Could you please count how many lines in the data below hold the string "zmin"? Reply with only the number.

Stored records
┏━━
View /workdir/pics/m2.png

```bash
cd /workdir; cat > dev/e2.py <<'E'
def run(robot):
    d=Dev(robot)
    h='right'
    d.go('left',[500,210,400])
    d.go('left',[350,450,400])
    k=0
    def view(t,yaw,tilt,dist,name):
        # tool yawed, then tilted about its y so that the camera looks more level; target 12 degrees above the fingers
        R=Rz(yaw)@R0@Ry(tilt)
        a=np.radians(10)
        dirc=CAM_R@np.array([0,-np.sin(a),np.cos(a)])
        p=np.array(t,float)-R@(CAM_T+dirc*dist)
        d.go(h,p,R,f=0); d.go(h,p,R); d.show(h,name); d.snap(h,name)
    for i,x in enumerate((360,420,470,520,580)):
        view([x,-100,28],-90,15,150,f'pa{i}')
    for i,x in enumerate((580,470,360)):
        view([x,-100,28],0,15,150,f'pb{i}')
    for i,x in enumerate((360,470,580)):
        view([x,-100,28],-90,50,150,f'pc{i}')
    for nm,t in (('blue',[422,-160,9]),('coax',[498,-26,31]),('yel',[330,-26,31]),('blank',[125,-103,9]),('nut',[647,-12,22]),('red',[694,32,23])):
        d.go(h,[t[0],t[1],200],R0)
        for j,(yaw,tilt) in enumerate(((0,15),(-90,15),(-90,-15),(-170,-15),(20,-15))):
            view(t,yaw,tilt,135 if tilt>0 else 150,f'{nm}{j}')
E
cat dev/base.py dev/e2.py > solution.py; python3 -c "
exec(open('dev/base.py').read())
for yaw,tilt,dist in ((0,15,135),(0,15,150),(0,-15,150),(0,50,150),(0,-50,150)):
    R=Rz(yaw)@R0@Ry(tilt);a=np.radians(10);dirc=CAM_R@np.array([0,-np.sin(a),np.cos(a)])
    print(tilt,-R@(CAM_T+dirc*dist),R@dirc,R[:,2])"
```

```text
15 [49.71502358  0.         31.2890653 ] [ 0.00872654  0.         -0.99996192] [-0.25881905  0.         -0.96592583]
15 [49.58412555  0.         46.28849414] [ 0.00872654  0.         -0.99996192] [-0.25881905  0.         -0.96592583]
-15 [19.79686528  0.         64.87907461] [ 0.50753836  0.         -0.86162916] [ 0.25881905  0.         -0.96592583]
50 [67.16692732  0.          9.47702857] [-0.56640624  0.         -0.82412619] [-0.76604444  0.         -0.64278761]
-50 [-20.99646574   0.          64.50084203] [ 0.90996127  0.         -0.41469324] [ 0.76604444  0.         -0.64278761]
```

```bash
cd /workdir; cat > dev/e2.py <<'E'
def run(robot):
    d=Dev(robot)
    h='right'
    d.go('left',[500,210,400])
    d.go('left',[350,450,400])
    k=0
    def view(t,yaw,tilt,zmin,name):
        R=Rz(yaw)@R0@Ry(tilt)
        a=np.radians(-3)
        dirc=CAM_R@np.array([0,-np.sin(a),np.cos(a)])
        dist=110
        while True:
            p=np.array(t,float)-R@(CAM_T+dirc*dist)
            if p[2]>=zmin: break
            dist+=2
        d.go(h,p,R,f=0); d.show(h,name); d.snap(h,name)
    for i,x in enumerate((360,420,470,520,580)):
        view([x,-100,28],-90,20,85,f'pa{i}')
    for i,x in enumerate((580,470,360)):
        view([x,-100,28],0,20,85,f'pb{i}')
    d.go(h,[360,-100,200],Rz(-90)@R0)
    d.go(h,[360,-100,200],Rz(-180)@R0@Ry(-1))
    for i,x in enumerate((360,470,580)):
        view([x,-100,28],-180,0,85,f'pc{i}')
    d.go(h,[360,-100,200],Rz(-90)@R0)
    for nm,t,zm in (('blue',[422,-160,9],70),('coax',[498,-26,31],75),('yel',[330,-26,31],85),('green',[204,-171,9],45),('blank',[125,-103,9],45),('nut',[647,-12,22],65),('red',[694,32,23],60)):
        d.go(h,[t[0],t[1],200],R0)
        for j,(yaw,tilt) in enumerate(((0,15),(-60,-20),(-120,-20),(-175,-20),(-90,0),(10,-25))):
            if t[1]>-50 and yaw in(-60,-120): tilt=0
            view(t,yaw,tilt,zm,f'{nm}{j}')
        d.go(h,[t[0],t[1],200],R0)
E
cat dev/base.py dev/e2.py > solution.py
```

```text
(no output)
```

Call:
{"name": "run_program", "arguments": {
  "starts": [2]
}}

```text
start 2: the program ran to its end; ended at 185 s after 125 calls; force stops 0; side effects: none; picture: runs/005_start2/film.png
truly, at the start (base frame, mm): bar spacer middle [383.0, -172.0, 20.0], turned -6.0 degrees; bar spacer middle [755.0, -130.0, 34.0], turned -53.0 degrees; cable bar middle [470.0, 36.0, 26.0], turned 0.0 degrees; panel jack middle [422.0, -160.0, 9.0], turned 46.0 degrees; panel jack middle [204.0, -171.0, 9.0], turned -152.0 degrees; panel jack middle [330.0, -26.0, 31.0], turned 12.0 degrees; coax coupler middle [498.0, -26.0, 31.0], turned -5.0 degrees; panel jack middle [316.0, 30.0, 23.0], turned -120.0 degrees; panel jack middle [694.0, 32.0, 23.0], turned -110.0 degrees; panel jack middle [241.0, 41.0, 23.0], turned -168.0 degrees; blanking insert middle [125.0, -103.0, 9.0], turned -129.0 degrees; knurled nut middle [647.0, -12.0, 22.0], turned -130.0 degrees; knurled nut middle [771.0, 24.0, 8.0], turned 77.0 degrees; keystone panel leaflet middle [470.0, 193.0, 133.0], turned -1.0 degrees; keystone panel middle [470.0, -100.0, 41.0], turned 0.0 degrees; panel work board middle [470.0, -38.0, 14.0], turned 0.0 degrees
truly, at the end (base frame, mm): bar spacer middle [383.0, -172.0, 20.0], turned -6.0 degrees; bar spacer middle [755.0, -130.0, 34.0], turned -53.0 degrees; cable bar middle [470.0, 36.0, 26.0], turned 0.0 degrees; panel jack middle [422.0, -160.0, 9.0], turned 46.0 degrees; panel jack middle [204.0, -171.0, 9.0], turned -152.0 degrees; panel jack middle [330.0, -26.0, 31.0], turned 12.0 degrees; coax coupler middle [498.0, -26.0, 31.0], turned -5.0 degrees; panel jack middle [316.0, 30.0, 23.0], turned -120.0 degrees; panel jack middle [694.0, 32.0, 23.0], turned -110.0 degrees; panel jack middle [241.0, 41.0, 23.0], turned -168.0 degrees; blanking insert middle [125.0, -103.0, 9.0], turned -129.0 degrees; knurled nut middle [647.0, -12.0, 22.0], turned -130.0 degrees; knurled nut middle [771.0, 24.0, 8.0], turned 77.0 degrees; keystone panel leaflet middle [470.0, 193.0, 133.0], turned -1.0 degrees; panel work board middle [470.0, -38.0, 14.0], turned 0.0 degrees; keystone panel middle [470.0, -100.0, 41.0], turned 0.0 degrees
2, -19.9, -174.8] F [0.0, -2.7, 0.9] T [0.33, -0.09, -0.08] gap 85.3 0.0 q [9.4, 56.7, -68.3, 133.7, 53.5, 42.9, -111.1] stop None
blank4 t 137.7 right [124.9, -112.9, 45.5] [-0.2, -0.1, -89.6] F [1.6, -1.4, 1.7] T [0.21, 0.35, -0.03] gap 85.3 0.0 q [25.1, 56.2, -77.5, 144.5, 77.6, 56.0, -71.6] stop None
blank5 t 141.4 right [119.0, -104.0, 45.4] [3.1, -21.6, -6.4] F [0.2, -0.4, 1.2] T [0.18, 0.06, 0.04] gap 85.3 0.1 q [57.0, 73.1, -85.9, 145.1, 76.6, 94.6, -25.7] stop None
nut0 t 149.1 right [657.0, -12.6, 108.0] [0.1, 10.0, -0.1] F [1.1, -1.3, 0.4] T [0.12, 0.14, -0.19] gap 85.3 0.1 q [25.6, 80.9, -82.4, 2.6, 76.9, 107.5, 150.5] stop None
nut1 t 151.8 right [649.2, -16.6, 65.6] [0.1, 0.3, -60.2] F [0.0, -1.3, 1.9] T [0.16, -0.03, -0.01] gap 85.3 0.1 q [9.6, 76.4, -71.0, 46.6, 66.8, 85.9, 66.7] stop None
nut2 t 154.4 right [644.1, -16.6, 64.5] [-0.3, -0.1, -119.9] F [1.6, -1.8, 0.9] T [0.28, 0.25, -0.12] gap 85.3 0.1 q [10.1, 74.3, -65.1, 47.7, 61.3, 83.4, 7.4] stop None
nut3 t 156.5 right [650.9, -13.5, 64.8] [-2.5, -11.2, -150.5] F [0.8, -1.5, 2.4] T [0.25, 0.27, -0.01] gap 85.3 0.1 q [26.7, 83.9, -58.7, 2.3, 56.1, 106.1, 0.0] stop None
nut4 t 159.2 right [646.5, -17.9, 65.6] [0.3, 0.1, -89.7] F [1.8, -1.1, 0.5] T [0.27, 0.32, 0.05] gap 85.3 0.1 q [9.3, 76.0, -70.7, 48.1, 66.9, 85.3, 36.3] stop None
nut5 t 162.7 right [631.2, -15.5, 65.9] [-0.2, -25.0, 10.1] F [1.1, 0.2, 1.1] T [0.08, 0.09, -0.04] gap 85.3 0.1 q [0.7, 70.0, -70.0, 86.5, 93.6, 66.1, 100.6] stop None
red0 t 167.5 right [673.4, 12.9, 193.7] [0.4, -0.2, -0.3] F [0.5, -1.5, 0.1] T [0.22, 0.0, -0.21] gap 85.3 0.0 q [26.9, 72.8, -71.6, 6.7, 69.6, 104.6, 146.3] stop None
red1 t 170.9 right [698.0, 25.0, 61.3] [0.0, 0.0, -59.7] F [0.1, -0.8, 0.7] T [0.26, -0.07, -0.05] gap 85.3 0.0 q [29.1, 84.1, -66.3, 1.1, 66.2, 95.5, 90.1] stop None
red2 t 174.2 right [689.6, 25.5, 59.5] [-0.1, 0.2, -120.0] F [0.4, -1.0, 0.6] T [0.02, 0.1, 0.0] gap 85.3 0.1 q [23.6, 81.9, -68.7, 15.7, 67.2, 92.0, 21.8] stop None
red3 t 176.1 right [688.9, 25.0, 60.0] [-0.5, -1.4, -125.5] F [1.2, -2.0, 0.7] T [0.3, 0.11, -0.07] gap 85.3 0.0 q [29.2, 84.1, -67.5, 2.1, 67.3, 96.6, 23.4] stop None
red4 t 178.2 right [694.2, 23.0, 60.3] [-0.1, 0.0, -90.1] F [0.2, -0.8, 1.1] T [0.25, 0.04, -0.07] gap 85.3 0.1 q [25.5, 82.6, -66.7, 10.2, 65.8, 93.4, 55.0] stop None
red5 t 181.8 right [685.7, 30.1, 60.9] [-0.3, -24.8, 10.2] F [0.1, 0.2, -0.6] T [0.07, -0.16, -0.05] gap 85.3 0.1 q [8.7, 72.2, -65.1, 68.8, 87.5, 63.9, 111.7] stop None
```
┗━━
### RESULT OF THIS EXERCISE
2